Um episódio da juventude teve um impacto profundo: enquanto completava a formação em física na Universidade de Panjab, nos anos 1970, descobriu que uma das suas florestas favoritas tinha sido devastada. O ribeiro tinha-se tornado um fio de água e as árvores tinham desaparecido. Foi como se a natureza lhe tivesse enviado um alerta: se quisesse protegê-la, teria de agir. Decidiu então envolver-se com o movimento Chipko, um grupo de mulheres que defendia as florestas nos Himalaias através de métodos não‑violentos, literalmente abraçando árvores para impedir que fossem cortadas.
Shiva prosseguiu os estudos com um doutoramento em Filosofia da Ciência na Universidade de Western Ontario, no Canadá, cuja tese recebeu o título de Hidden Variables and Non‑locality in Quantum Theory — um tema altamente técnico e abstrato.

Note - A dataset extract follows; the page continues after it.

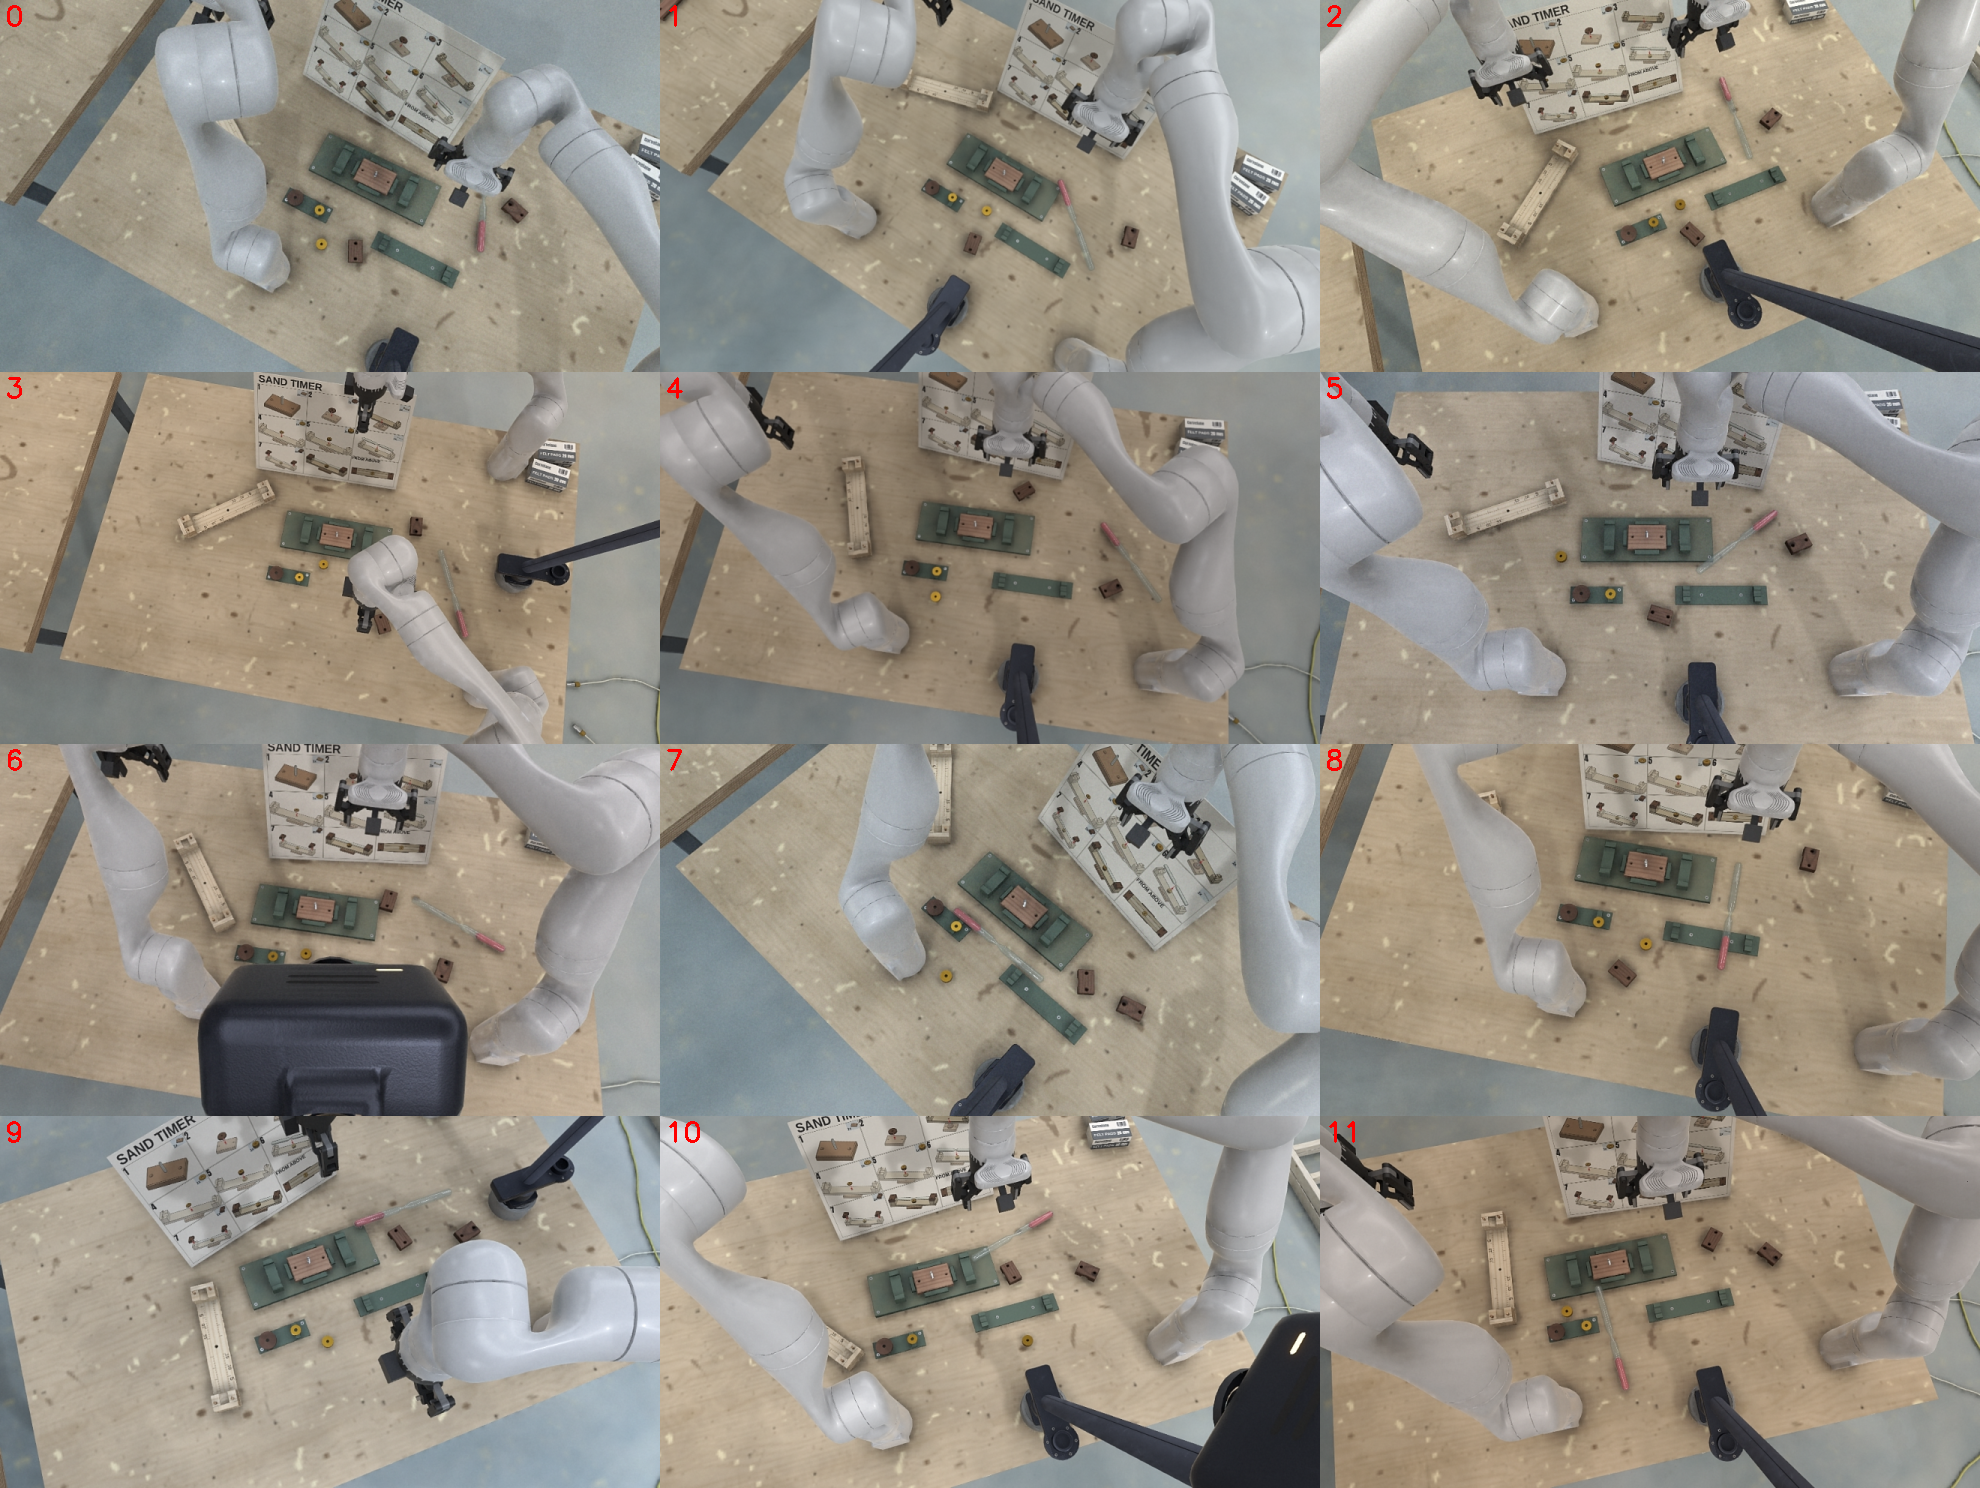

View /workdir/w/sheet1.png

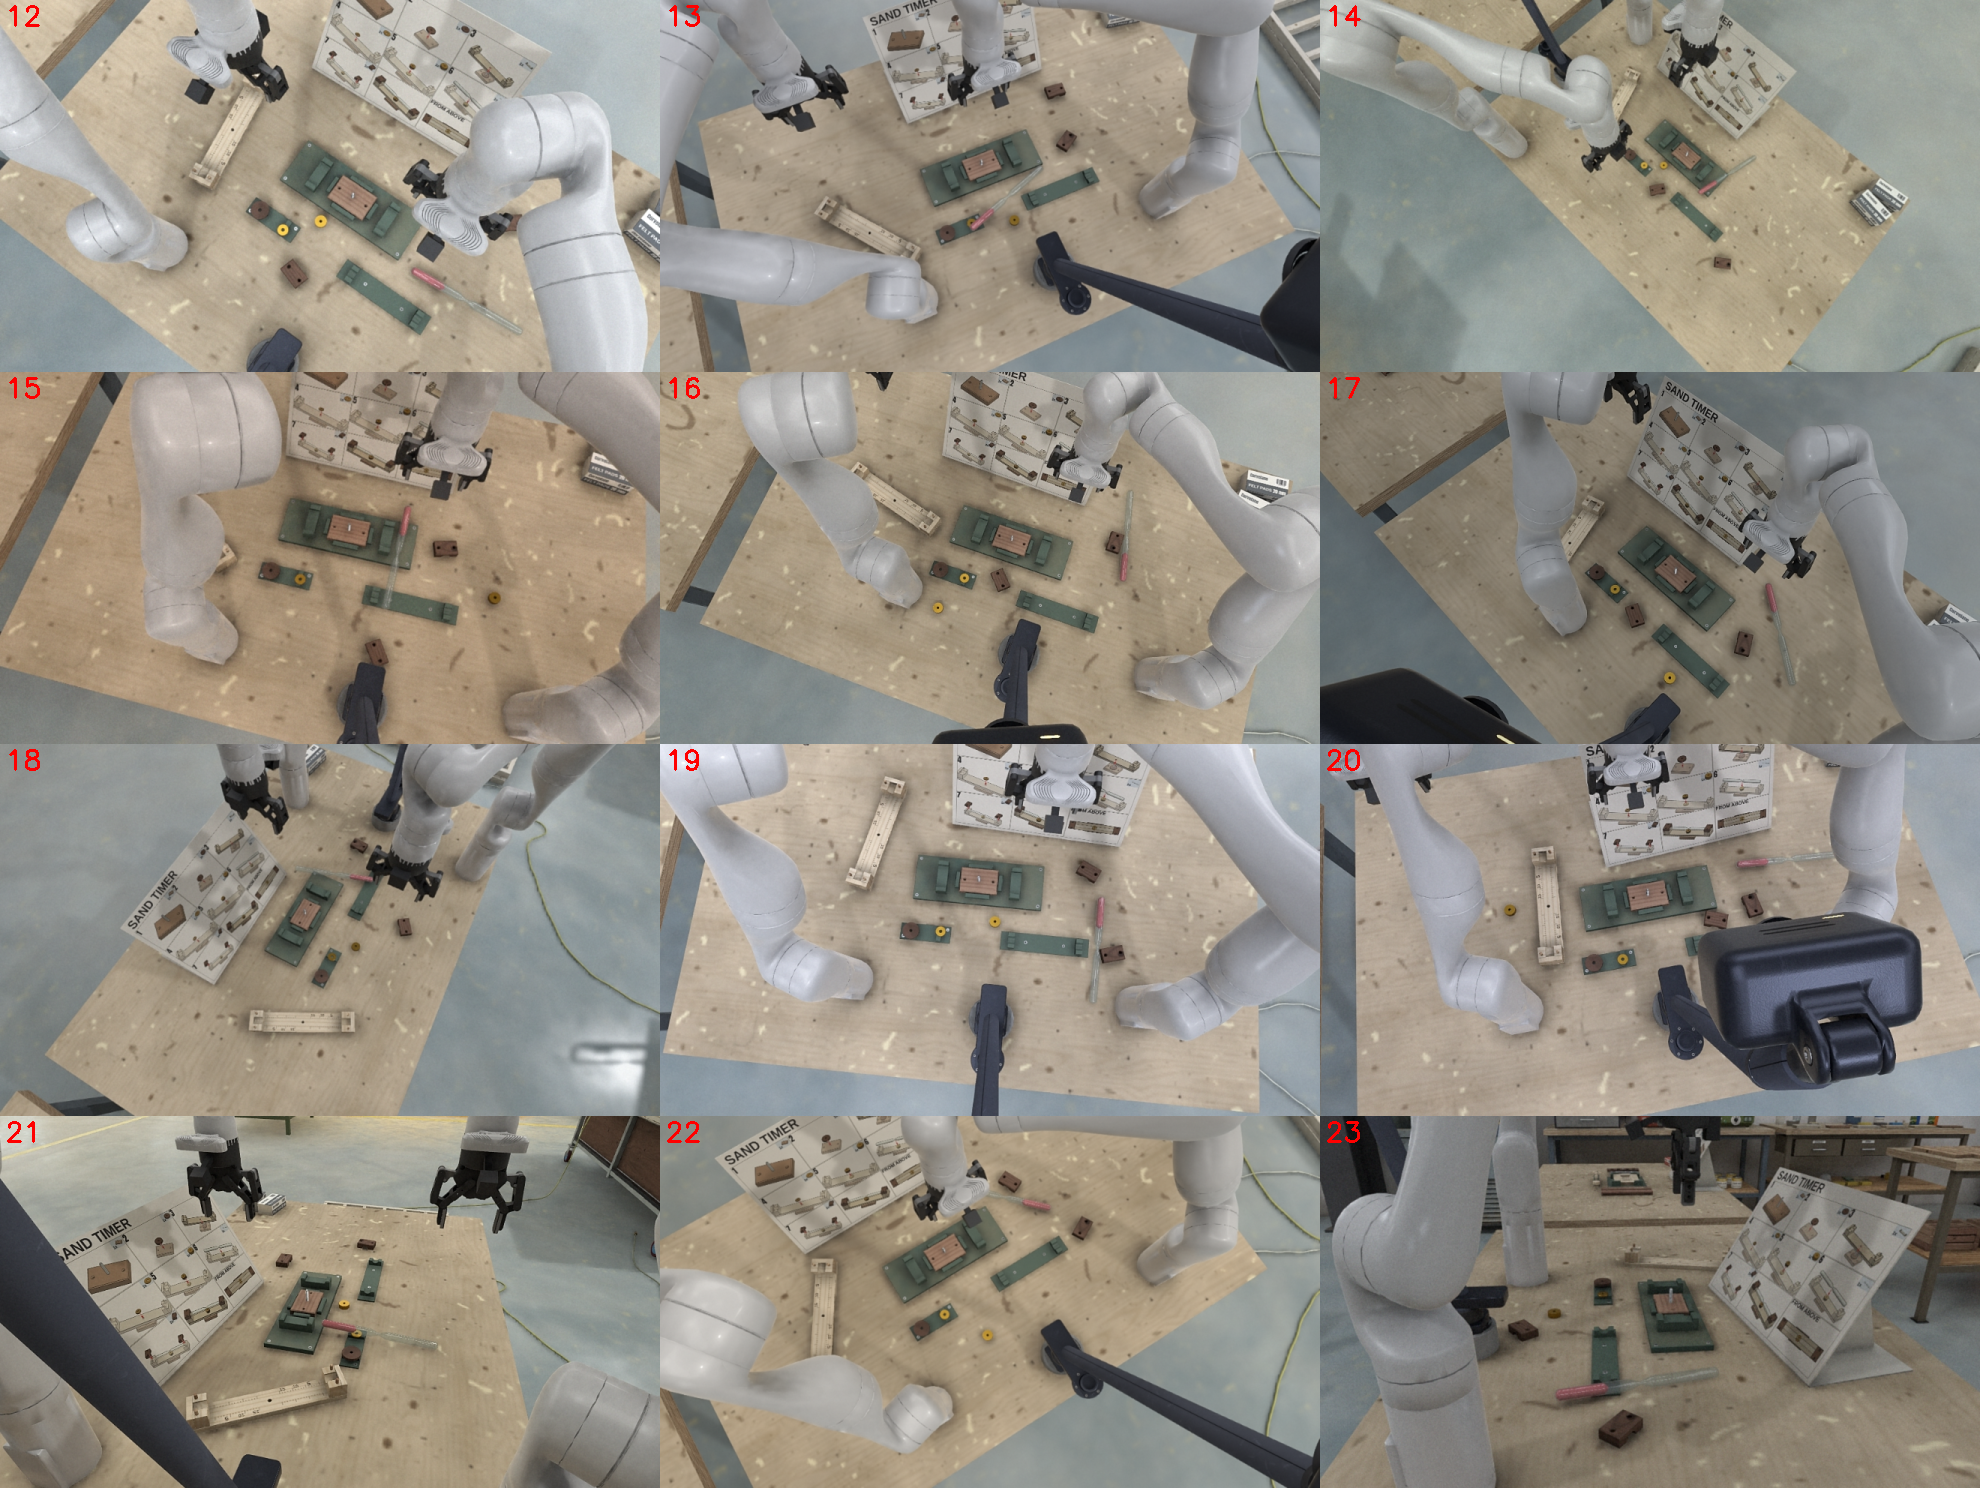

Mas o seu verdadeiro universo era o mundo vivo que a rodeava.
Contra a Biopirataria Moderna: Preservação de Sementes e Resistência Rural
Nos anos 80, Vandana voltou à Índia com um objetivo claro: ligar ciência e agricultura, ciência e vida. Fundou a Research Foundation for Science, Technology and Ecology (RFSTE) e, em 1991, nasceu Navdanya — que em hindi significa “nove sementes” ou “novo presente”. Um projeto que começou pequeno, mas que hoje protege milhares de sementes tradicionais em mais de 150 centros comunitários espalhados por 22 estados da Índia.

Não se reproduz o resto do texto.